In his 1998 campaign for reelection Feingold put a self-imposed cap on his own campaign fundraising…limiting it to $3.8 million (one dollar for every Wisconsin citizen) and refused “soft money”. He also kept lobbyist groups from running pro-Feingold “issue ads”. These decisions set the tone for that election and put his Republican opponent, Mark Neumann in the position of making a show of also limiting his campaign to the same $3.8 million figure, but Neumann chose to NOT eschew the soft money. Thankfully Feingold prevailed.

In his 2004 race, after taking a good amount criticism from his party for having put his “seat at risk” in the ’98 campaign with his self-imposed funding cap, he did not set a cap this time. This decision, conversely, opened him up to accusations of “hypocrisy” from his opponent Tim Michels, as he spent almost $11 million in the campaign. However, Feingold was able to demonstrate that more than 90% of the funds came from Wisconsin residents giving an average of $60 and once again Feingold prevailed.

Until this year.

Millionaire Ron Johnson spent inordinate amounts of his own money to defeat Russ for his seat in the Senate. Millions of dollars were spent by Johnson himself, then millions more pumped into his campaign by various lobbies and PAC groups including the U.S. Chamber of Commerce to run attack ads against Feingold.

The primary attacks on Russ focused on two areas, the first of which was that he was a “career politician”. It seems that experience is a quality to be touted in a Republican (like Tom Petri who has been our representative in the House for 31 years), but a negative to be overcome for a Democrat.
The second false claim constantly made by Johnson was saying that Russ consistently voted along the party line. This is completely untrue. I have always said that in my opinion, although I may not have always agreed with every vote Russ has cast…the one thing that I could be confident of was that he was voting in the way that he honestly believed to be the best course…not because someone was paying him to vote that way.

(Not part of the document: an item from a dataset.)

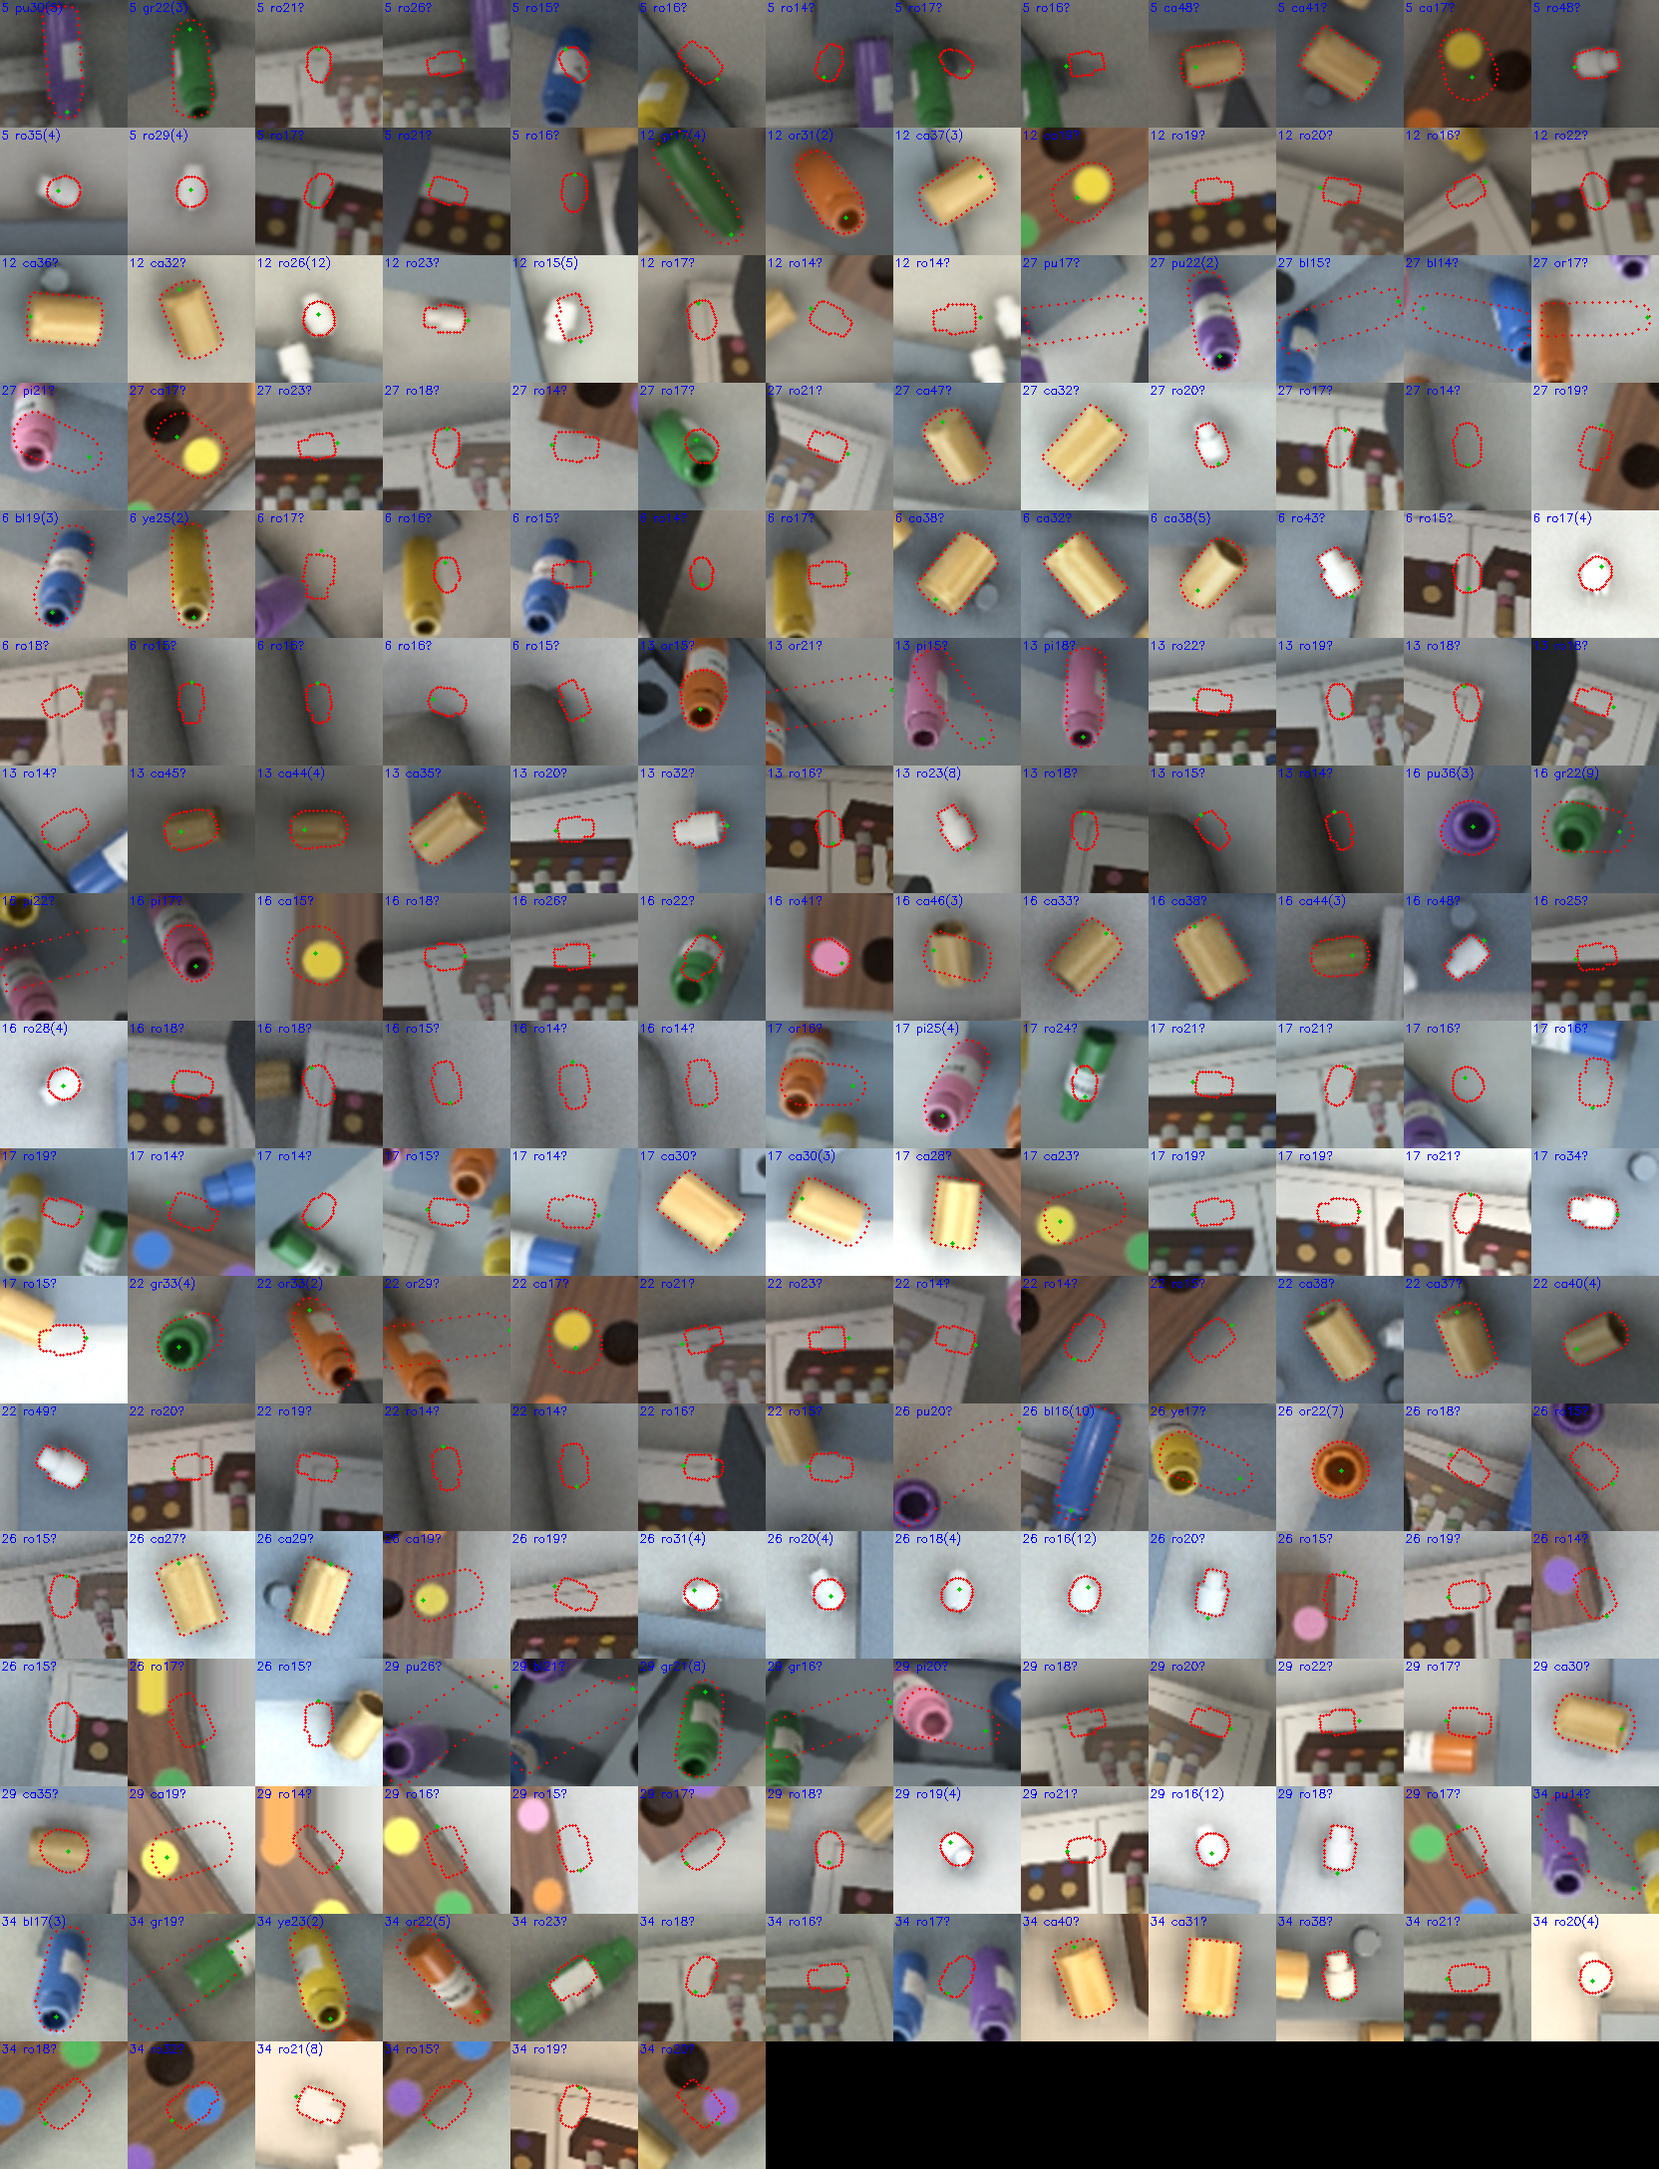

The following are some of the votes where Senator Feingold differed from his party line:
  • Russ was the lone Democratic vote against the Motion to dismiss the impeachment case against President Clinton in order to give the prosecution “every reasonable opportunity” to prove the guilt of the accused.
  • He also went against his party when he stood against NAFTA and other so-called “free trade” agreements.
  • Russ was the lone vote against the “Patriot Act” in 2001 (as he actually READ the bill and believed that it infringed on Civil Liberties). He has since voted against reauthorization several times as his concerns were not addressed.
  • Russ angered his party when he voted for the confirmation of John Ashcroft as Attorney General and for John Roberts for the United States Supreme Court.
  • Russ voted against TARP and the banking industry/Wall Street bailout.
  • Five days after Obama’s inauguration, Feingold and Robert Byrd were the only Democrats to vote against confirmation of Timothy Geithner to be Secretary of the Treasury.
  • He introduced a bill that bans lobbyists from giving gifts to senators and put serious controls on Senators using corporate gifts (like free use of corporate jets, etc.). Additionally, this bill blocked members of Congress and their staffers from becoming lobbyists for two years after leaving office.
  • He has been lauded by advocate groups like the conservative “Citizens Against Government Waste”, “Taxpayers for Common Sense” and the “Concord Coalition” for his efforts to cut pork barrel spending…though Johnson ran ads implying that Russ was part of the pork barrel problem.
  • Senator Feingold has returned over $70,000 in mid-term pay raises (as he vowed to back on that garage door), as well as returning excess money that is budgeted for operation of his Senate office but is not used due to his notorious frugality…he has returned over $3.2 million dollars to the U. S. Treasury in this way.
Feingold was one of 28 Senators who voted against the authorization that allowed George W. Bush to invade Iraq and was the first Senator to call for troop withdrawal timetables. Additionally, his efforts in favor of veterans prompted the National Association of County Veterans Service Officers to name him 2010 “Legislator of the Year”.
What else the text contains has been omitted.